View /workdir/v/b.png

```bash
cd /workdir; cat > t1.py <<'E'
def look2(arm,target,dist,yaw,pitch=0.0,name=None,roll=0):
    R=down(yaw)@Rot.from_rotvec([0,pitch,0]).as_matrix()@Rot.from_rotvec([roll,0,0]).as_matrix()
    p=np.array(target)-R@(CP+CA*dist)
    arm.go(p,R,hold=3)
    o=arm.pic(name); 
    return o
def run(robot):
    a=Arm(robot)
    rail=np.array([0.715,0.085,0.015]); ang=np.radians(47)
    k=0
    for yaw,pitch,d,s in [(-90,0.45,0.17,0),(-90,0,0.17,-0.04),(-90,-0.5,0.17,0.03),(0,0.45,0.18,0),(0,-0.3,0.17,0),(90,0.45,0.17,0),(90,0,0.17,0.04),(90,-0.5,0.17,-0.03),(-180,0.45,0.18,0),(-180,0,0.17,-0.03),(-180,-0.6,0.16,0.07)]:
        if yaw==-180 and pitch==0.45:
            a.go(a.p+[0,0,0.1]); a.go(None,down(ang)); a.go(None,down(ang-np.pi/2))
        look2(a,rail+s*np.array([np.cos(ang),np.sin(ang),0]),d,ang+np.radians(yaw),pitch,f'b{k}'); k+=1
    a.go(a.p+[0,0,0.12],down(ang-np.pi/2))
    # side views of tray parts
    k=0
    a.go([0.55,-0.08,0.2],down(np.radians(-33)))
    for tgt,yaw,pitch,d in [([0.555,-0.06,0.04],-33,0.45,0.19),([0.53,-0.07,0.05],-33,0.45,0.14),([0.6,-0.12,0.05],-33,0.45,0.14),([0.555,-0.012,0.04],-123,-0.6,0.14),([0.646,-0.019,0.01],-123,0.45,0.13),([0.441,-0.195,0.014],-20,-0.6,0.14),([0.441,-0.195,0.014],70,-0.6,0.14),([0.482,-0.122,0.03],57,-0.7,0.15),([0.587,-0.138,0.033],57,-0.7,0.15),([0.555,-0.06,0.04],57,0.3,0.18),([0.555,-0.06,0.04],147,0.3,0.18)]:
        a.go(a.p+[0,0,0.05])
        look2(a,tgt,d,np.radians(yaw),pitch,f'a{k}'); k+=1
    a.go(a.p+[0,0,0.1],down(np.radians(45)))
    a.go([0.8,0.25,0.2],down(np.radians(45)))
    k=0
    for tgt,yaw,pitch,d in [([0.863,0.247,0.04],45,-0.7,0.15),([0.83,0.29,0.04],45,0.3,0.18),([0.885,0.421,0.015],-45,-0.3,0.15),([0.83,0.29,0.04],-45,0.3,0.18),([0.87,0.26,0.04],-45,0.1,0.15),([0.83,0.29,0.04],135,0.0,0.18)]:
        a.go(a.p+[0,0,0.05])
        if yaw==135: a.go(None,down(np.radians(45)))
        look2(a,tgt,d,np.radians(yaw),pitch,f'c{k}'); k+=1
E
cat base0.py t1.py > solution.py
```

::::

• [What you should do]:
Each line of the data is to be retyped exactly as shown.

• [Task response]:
View /workdir/v/b.png

```bash
cd /workdir; cat > t1.py <<'E'
def look2(arm,target,dist,yaw,pitch=0.0,name=None,roll=0):
    R=down(yaw)@Rot.from_rotvec([0,pitch,0]).as_matrix()@Rot.from_rotvec([roll,0,0]).as_matrix()
    p=np.array(target)-R@(CP+CA*dist)
    arm.go(p,R,hold=3)
    o=arm.pic(name); 
    return o
def run(robot):
    a=Arm(robot)
    rail=np.array([0.715,0.085,0.015]); ang=np.radians(47)
    k=0
    for yaw,pitch,d,s in [(-90,0.45,0.17,0),(-90,0,0.17,-0.04),(-90,-0.5,0.17,0.03),(0,0.45,0.18,0),(0,-0.3,0.17,0),(90,0.45,0.17,0),(90,0,0.17,0.04),(90,-0.5,0.17,-0.03),(-180,0.45,0.18,0),(-180,0,0.17,-0.03),(-180,-0.6,0.16,0.07)]:
        if yaw==-180 and pitch==0.45:
            a.go(a.p+[0,0,0.1]); a.go(None,down(ang)); a.go(None,down(ang-np.pi/2))
        look2(a,rail+s*np.array([np.cos(ang),np.sin(ang),0]),d,ang+np.radians(yaw),pitch,f'b{k}'); k+=1
    a.go(a.p+[0,0,0.12],down(ang-np.pi/2))
    # side views of tray parts
    k=0
    a.go([0.55,-0.08,0.2],down(np.radians(-33)))
    for tgt,yaw,pitch,d in [([0.555,-0.06,0.04],-33,0.45,0.19),([0.53,-0.07,0.05],-33,0.45,0.14),([0.6,-0.12,0.05],-33,0.45,0.14),([0.555,-0.012,0.04],-123,-0.6,0.14),([0.646,-0.019,0.01],-123,0.45,0.13),([0.441,-0.195,0.014],-20,-0.6,0.14),([0.441,-0.195,0.014],70,-0.6,0.14),([0.482,-0.122,0.03],57,-0.7,0.15),([0.587,-0.138,0.033],57,-0.7,0.15),([0.555,-0.06,0.04],57,0.3,0.18),([0.555,-0.06,0.04],147,0.3,0.18)]:
        a.go(a.p+[0,0,0.05])
        look2(a,tgt,d,np.radians(yaw),pitch,f'a{k}'); k+=1
    a.go(a.p+[0,0,0.1],down(np.radians(45)))
    a.go([0.8,0.25,0.2],down(np.radians(45)))
    k=0
    for tgt,yaw,pitch,d in [([0.863,0.247,0.04],45,-0.7,0.15),([0.83,0.29,0.04],45,0.3,0.18),([0.885,0.421,0.015],-45,-0.3,0.15),([0.83,0.29,0.04],-45,0.3,0.18),([0.87,0.26,0.04],-45,0.1,0.15),([0.83,0.29,0.04],135,0.0,0.18)]:
        a.go(a.p+[0,0,0.05])
        if yaw==135: a.go(None,down(np.radians(45)))
        look2(a,tgt,d,np.radians(yaw),pitch,f'c{k}'); k+=1
E
cat base0.py t1.py > solution.py
```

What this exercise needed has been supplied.